Николя прыгнул в фиакр: ему предстояло заново пересечь Париж, теперь уже в обратном направлении. Он испытывал хорошо известное ему чувство охотника, взявшего след дичи. Добычей его становились сведения, и стоило им появиться в поле его зрения, как его охватывала дрожь. Любую улику следовало проверять, и только вдумчивость и внимательность могли помочь сыщику выявить ложь в показаниях и уликах. Смотреть не означает видеть, слышать не значит слушать. При расследовании он всегда использовал свои врожденные качества, загадочный талант, заключавшийся в присущем ему необъяснимом понимании вещей, основанном на совокупности его наблюдений. Всю дорогу до места назначения он размышлял о собственных методах ведения расследования.

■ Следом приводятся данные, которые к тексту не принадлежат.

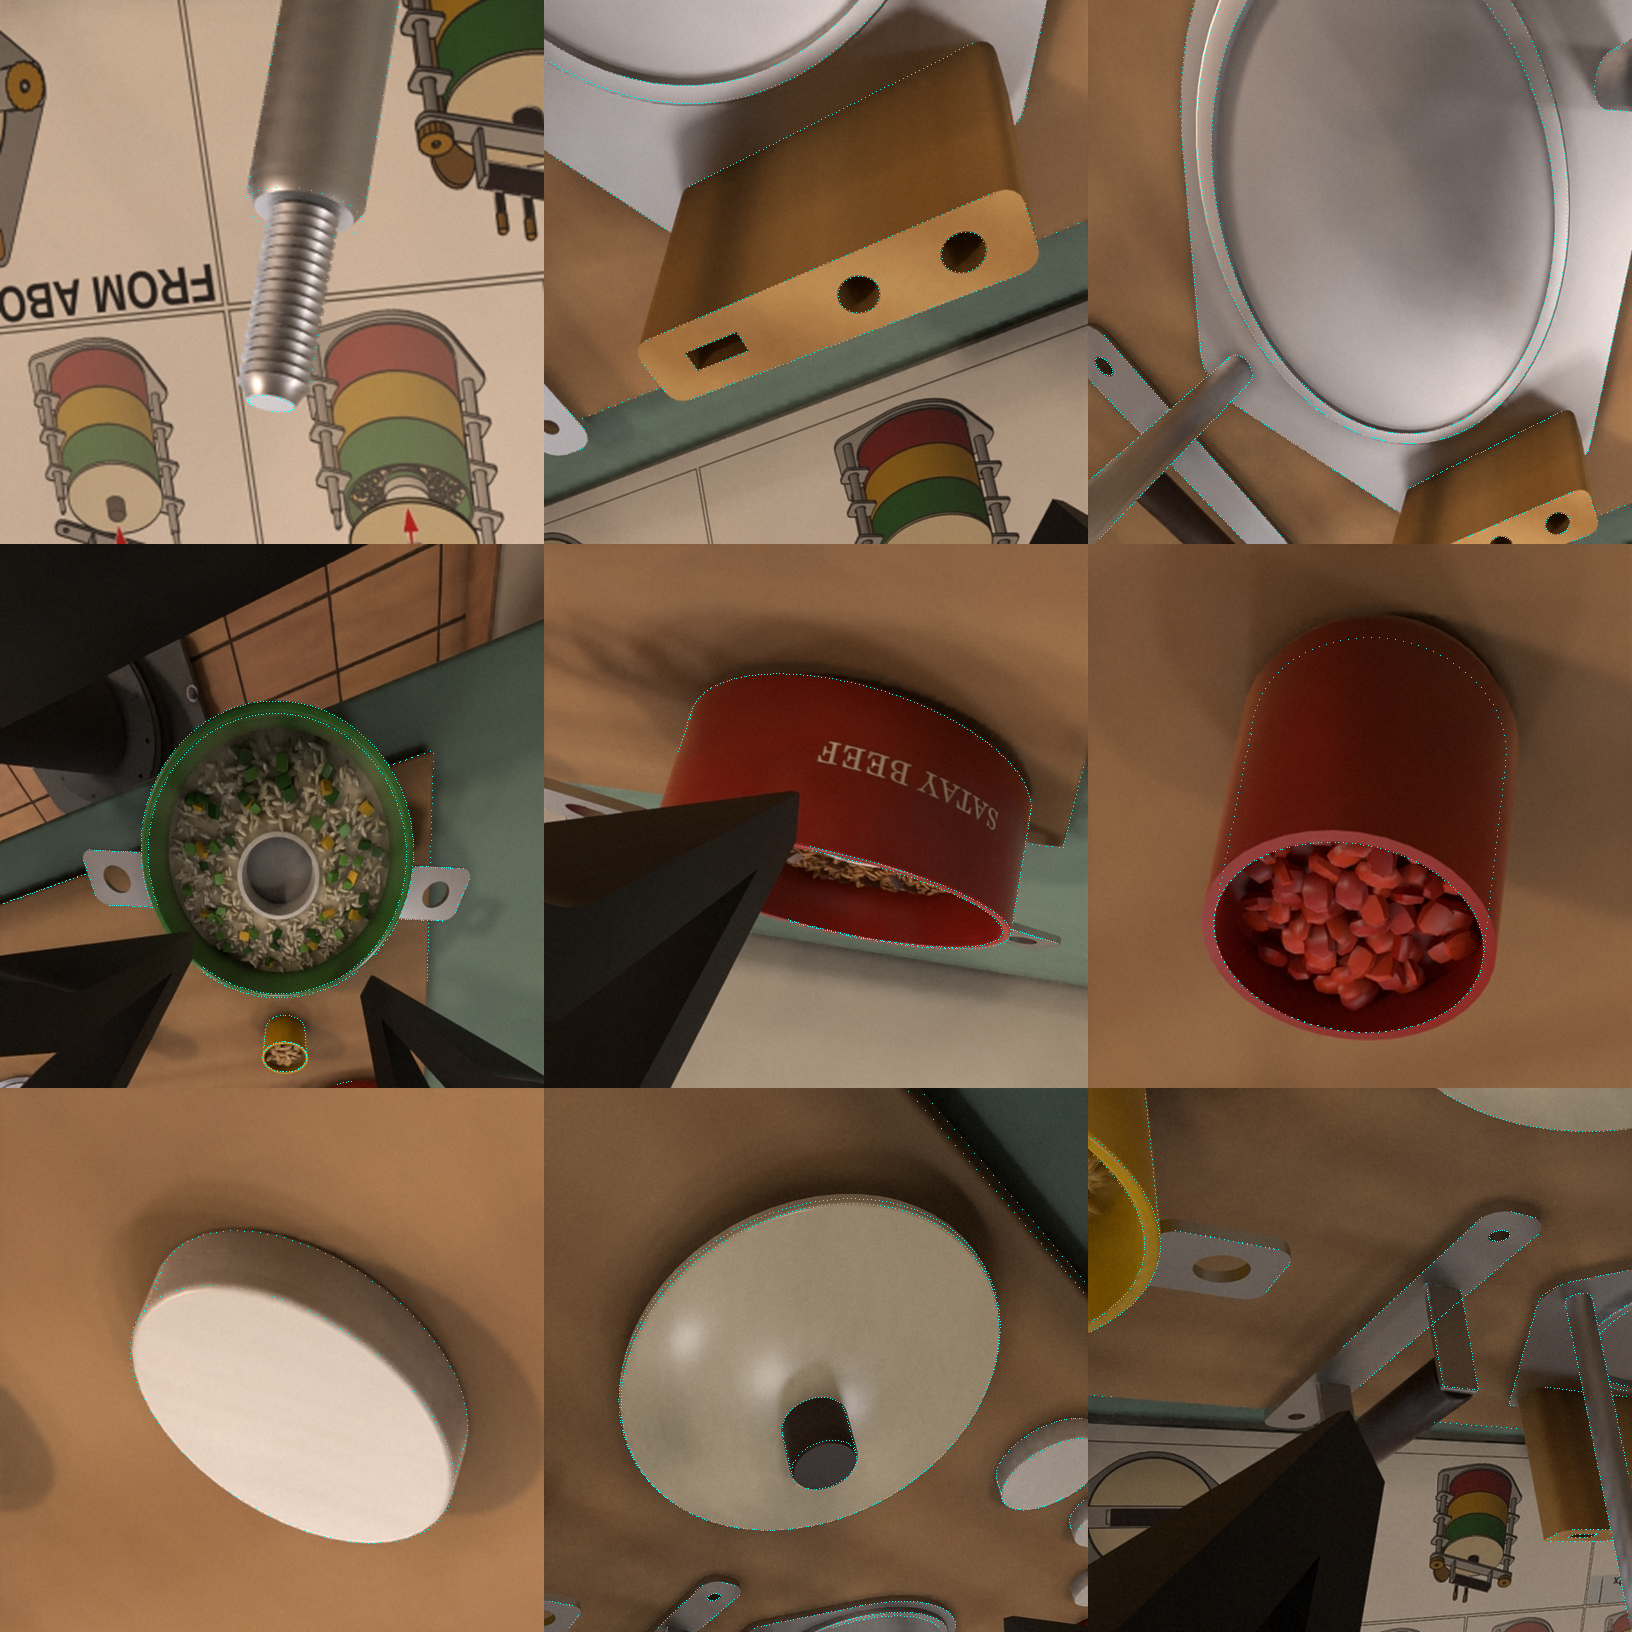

Единственным приметным зданием рядом с домом, который он искал, была тюрьма, так что он быстро нашел искомую лавку. Дом оказался заперт, и, сколько он ни стучал в дверь предназначенным для сей цели молотком, никто ему не открыл. Внезапно у него за спиной раздался разъяренный блеющий голос.

— Да прекратите же, сударь, что вы себе позволяете? Если вы и дальше будете так стучать в дверь, вы ее вышибете! Вы что, считаете, что моя лавка должна быть открыта даже во время мессы, начало которой мне пришлось пропустить из-за… впрочем, вас это не касается. Думаете, я такой плохой христианин, что должен работать в воскресенье? В конце-то концов, чего вам нужно?

Маленький человечек старался выглядеть выше, чем на самом деле; его худое морщинистое личико, словно птичья головка, выглядывало из беличьего воротника плаща из коричневой шерсти.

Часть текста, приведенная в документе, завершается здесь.